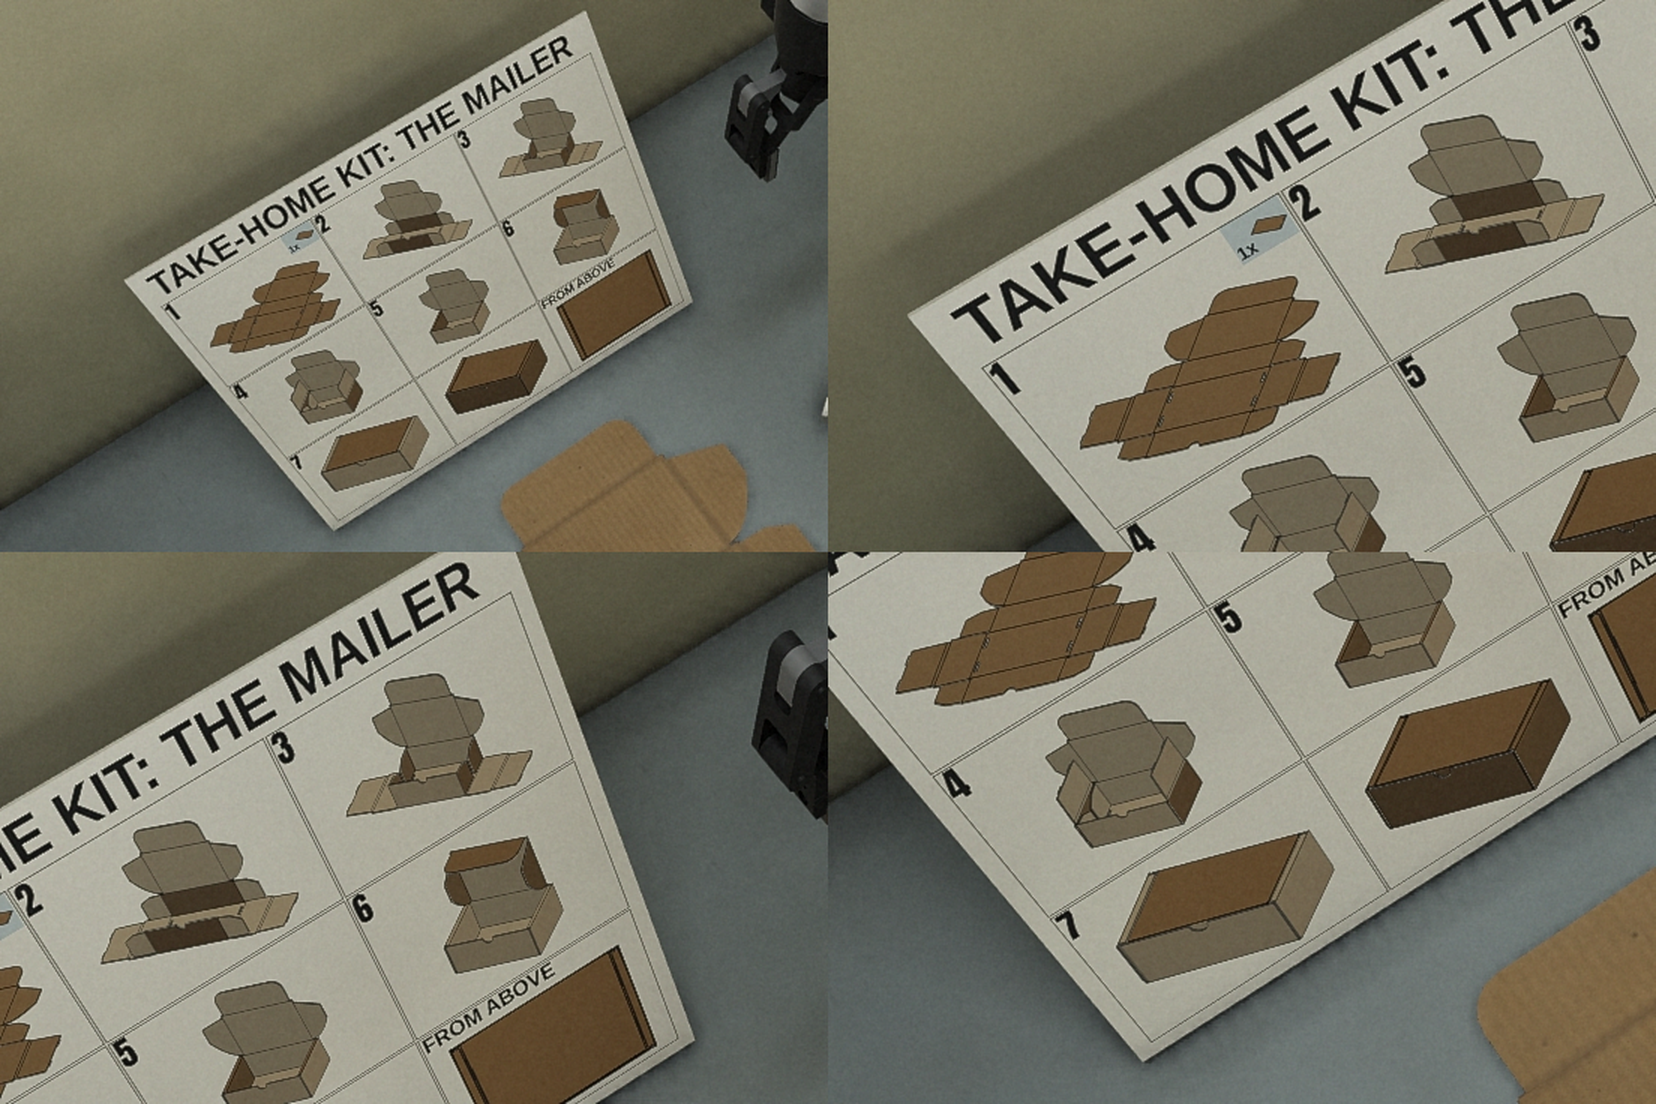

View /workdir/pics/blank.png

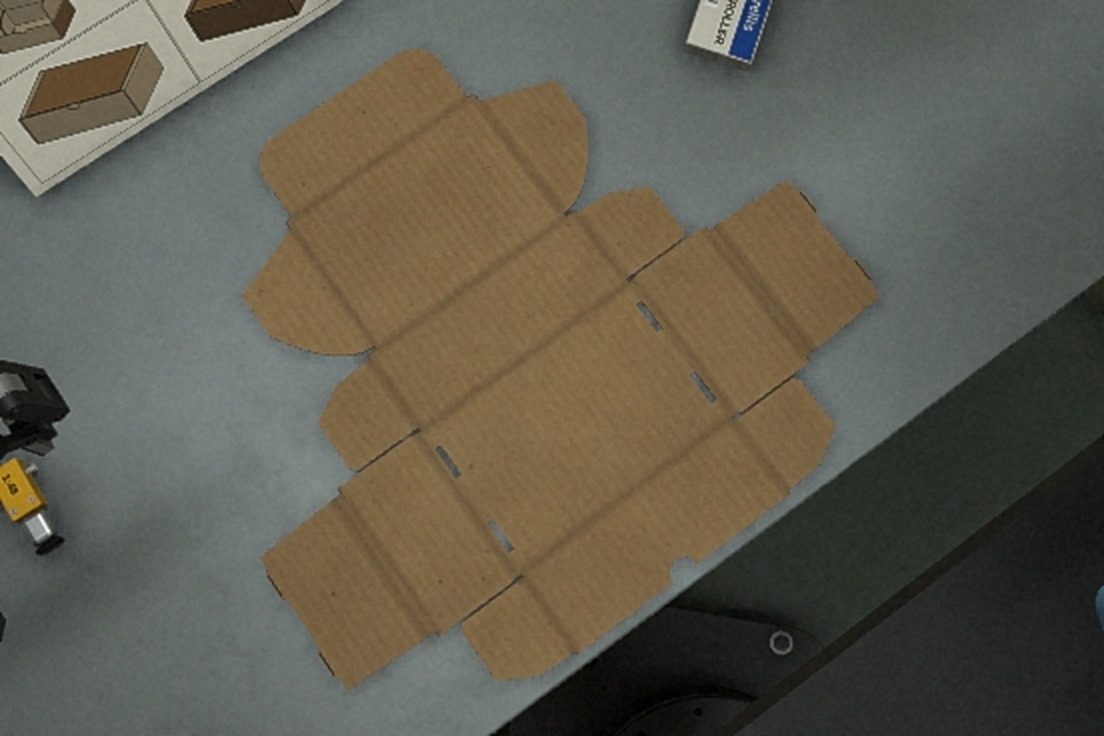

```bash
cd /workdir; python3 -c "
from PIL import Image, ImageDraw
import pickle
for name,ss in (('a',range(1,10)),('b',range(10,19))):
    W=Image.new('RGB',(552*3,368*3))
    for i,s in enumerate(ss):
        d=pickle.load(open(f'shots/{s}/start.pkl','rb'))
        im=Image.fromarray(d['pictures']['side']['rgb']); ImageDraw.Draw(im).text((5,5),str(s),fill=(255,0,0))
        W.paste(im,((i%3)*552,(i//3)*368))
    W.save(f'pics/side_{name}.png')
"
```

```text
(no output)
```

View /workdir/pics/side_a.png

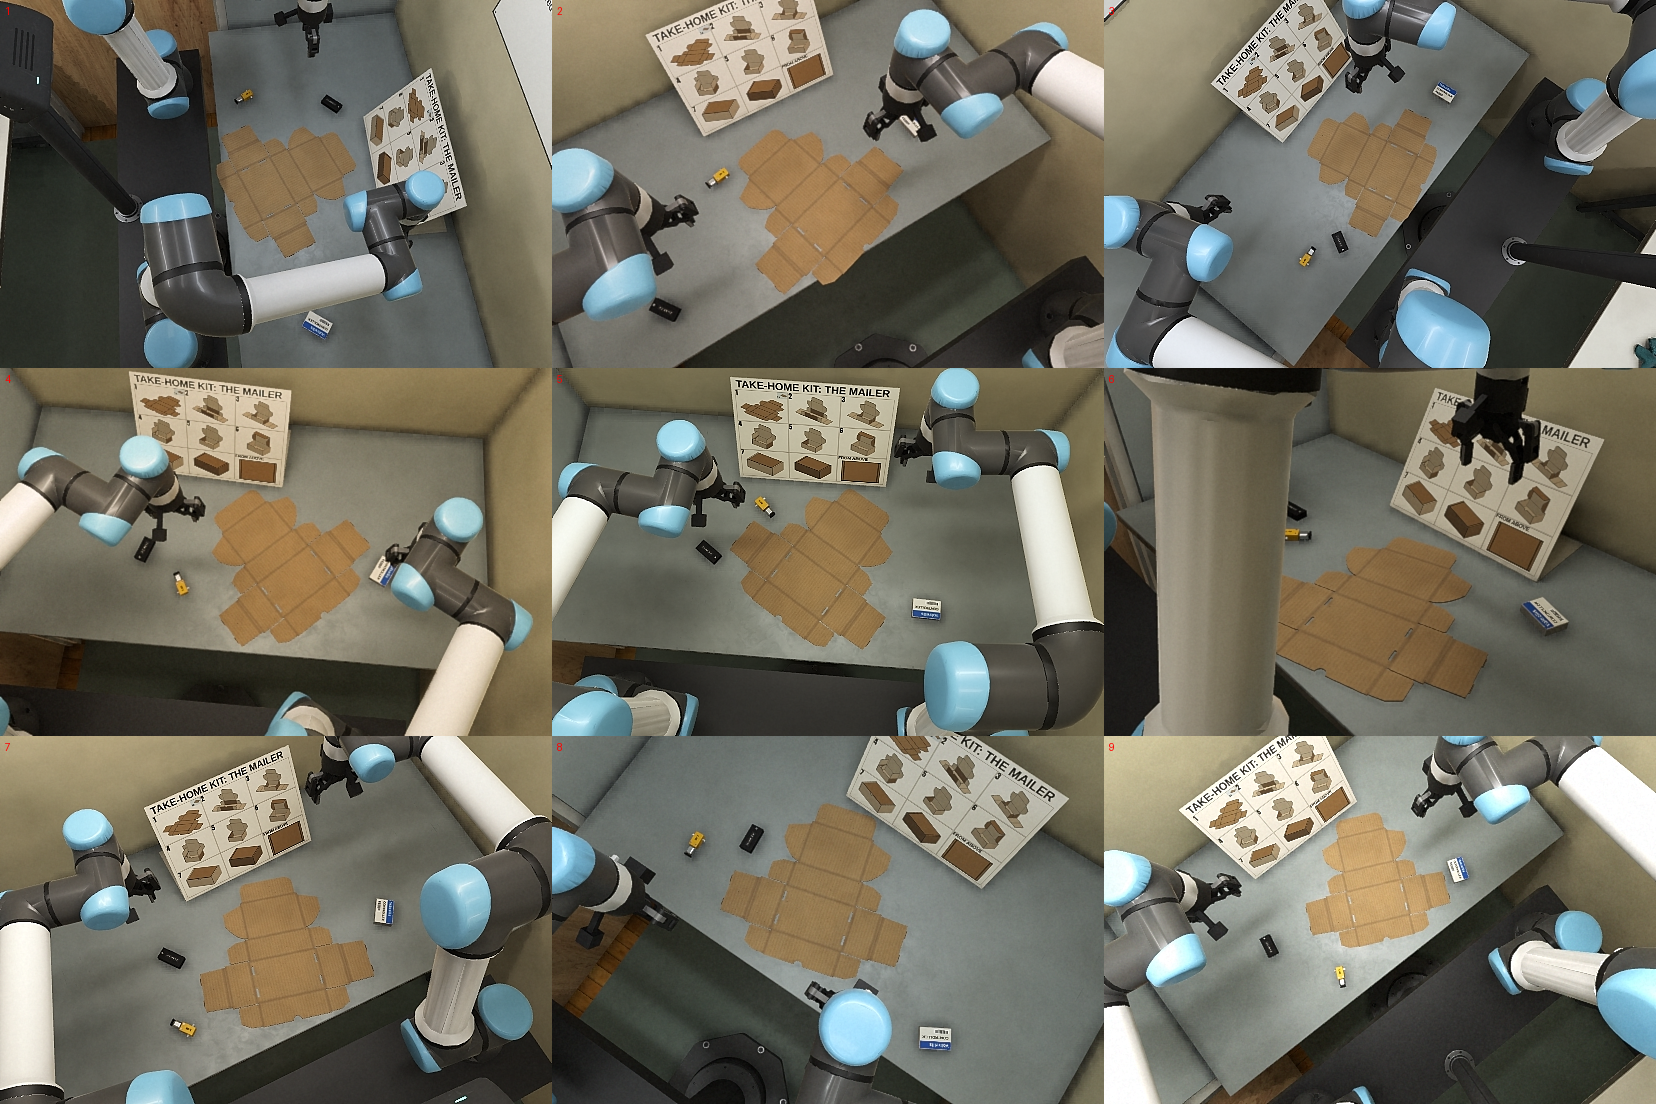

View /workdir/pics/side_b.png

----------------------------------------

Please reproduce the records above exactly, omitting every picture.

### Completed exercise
View /workdir/pics/blank.png


```bash
cd /workdir; python3 -c "
from PIL import Image, ImageDraw
import pickle
for name,ss in (('a',range(1,10)),('b',range(10,19))):
    W=Image.new('RGB',(552*3,368*3))
    for i,s in enumerate(ss):
        d=pickle.load(open(f'shots/{s}/start.pkl','rb'))
        im=Image.fromarray(d['pictures']['side']['rgb']); ImageDraw.Draw(im).text((5,5),str(s),fill=(255,0,0))
        W.paste(im,((i%3)*552,(i//3)*368))
    W.save(f'pics/side_{name}.png')
"
```

```text
(no output)
```

View /workdir/pics/side_a.png


View /workdir/pics/side_b.png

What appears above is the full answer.